DUBAI // The world series elite are in the middle of a new and - they have been assured by the International Rugby Board - one-off challenge of having to play three successive weekends on three different continents.
The workload is likely to put a strain on resources, but if Sainivalati Vunibola can manage it, everyone else should be able to.
The towering Fiji forward is playing his second world series tournament this weekend, six days after making his international sporting debut aged 39.
As Fiji started their bid to recapture their glorious past, they called up someone who is old enough to remember it well, and summoned Vunibola, a farmer, from his village to travel to Australia for the Gold Coast sevens.
"A 39 year old in Fiji is like a 29 year old anywhere else," Etuate Waqa, Fiji's assistant coach said yesterday.
"That guy has been involved in rugby for the last 30 years.
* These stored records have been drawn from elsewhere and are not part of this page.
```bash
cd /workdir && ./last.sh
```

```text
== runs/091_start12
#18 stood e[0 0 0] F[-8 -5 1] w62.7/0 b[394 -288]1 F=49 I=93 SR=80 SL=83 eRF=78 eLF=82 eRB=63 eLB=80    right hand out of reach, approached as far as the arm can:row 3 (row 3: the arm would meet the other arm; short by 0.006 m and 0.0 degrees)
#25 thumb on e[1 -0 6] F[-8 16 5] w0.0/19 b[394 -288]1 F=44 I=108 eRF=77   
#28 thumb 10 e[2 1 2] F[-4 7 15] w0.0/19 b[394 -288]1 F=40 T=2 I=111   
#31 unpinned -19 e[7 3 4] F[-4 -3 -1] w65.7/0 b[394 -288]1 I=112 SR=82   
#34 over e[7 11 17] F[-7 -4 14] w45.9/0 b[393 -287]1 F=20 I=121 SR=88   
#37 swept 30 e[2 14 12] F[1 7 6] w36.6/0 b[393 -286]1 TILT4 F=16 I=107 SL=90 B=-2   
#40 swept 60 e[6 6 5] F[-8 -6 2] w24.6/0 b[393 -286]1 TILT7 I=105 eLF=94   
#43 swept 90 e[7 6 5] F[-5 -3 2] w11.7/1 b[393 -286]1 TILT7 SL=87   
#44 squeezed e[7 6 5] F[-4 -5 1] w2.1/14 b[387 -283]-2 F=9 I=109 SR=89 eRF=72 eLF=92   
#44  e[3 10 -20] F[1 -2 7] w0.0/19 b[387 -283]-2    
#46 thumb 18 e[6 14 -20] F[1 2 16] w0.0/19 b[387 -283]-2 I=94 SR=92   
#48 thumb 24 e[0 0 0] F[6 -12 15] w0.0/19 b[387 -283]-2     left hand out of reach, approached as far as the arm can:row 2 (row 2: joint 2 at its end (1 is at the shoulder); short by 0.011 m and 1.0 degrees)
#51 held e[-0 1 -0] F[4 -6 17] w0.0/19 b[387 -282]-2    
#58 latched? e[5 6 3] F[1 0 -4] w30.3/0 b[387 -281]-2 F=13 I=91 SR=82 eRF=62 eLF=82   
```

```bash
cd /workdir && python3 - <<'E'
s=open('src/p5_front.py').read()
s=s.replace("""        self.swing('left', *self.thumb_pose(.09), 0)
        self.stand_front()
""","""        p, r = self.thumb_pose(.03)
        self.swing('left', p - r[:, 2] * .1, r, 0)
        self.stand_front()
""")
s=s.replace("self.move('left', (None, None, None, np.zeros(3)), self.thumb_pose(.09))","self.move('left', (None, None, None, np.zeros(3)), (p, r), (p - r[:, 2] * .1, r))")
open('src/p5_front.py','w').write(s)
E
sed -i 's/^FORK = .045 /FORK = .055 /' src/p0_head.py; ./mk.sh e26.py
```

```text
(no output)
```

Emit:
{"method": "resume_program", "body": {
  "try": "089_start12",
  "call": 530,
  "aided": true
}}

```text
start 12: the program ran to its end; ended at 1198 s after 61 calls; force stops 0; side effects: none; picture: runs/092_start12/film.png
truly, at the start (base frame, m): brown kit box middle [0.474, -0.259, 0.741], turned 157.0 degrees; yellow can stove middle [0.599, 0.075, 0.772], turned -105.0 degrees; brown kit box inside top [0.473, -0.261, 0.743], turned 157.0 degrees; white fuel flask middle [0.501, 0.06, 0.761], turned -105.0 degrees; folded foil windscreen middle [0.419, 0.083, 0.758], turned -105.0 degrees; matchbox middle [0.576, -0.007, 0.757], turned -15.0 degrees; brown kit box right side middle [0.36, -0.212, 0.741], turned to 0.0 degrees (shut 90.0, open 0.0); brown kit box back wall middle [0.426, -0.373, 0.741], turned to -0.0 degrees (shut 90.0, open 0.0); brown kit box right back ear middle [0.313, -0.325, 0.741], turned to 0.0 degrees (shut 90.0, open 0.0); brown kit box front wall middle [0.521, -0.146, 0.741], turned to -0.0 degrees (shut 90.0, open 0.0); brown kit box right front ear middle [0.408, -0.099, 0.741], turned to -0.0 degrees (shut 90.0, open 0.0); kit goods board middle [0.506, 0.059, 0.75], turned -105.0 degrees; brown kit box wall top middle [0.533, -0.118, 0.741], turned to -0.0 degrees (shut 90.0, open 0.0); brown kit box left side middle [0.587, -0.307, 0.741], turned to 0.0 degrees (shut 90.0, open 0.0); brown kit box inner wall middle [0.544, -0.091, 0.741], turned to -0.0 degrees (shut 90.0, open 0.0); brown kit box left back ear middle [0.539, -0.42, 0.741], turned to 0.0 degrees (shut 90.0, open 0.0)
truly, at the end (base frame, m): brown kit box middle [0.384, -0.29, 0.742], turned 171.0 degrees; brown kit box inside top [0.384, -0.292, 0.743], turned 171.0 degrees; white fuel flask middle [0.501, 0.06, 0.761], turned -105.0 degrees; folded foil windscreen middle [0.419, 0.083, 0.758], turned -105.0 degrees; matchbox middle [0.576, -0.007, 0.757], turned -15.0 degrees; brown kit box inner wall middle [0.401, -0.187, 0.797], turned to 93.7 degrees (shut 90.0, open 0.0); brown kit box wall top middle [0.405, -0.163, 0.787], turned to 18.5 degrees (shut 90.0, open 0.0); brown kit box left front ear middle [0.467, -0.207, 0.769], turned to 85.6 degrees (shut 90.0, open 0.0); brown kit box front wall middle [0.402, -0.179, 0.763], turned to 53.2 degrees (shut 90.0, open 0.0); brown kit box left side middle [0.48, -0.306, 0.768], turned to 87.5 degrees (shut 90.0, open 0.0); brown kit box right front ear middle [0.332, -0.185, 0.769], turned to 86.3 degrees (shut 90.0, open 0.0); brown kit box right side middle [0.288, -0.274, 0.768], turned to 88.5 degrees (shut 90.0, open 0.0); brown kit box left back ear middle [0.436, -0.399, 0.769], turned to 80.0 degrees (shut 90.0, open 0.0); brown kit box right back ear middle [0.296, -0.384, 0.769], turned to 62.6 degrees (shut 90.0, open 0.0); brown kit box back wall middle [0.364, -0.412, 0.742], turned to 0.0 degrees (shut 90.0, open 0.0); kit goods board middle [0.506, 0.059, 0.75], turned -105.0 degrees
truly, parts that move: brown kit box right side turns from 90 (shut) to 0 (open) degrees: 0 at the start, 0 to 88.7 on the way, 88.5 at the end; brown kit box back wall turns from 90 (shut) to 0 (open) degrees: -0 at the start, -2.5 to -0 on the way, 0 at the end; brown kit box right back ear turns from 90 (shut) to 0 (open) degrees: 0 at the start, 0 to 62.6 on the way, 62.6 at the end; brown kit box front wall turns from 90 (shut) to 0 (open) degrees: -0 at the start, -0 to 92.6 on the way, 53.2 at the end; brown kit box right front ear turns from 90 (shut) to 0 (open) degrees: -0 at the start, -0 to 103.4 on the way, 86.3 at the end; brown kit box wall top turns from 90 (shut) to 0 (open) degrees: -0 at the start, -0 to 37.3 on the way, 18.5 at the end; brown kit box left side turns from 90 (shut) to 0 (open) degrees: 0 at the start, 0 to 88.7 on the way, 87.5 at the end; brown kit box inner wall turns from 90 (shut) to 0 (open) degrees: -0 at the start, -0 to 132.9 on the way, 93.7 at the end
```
With all that experience we wanted him in our team, and because of his line-out ability, his rucking ability, and to integrate that with our younger players with the speed and flair they have."
Ben Ryan, the England coach, yesterday said the startlingly late blooming of Vunibola was a good sign for the game, as it was another marker that sevens is no longer seen as merely a development tool but an end in itself.
He said "Thirty can often be seen as a swear word in sport." Maybe 39 is pushing it a little, though. Vunibola, for one, had probably given up waiting for the call to come.
"I always followed him during his rugby career," Waqa said. "He is a faithful rugby man, he is a faithful servant to any coach he plays for.
"I was the one who called him in his village, and asked if he would like to play for the sevens team. He said, 'Yeah, OK.' He is 39, and 39 year olds don't get nervous like 19 year olds."
Waqa oversaw Fiji's rousing success in the opening leg of the series as interim head coach, because Alifereti Dere, the incumbent, was barred from entering Australia due to his military background.
He has handed back the reins for the trip to Dubai, where Fiji know they will have to overcome a New Zealand side intent on revenge after last weekend's final.
Having claimed the Emirates International Trophy more times - six - than anyone else, the New Zealanders know what is required of them in Dubai.
"Fiji played particularly well to win that final after we had beaten them convincingly in the pool match," Gordon Tietjens, the New Zealand coach, said.
"It is the nature of sevens now that any team can make a turnaround like that."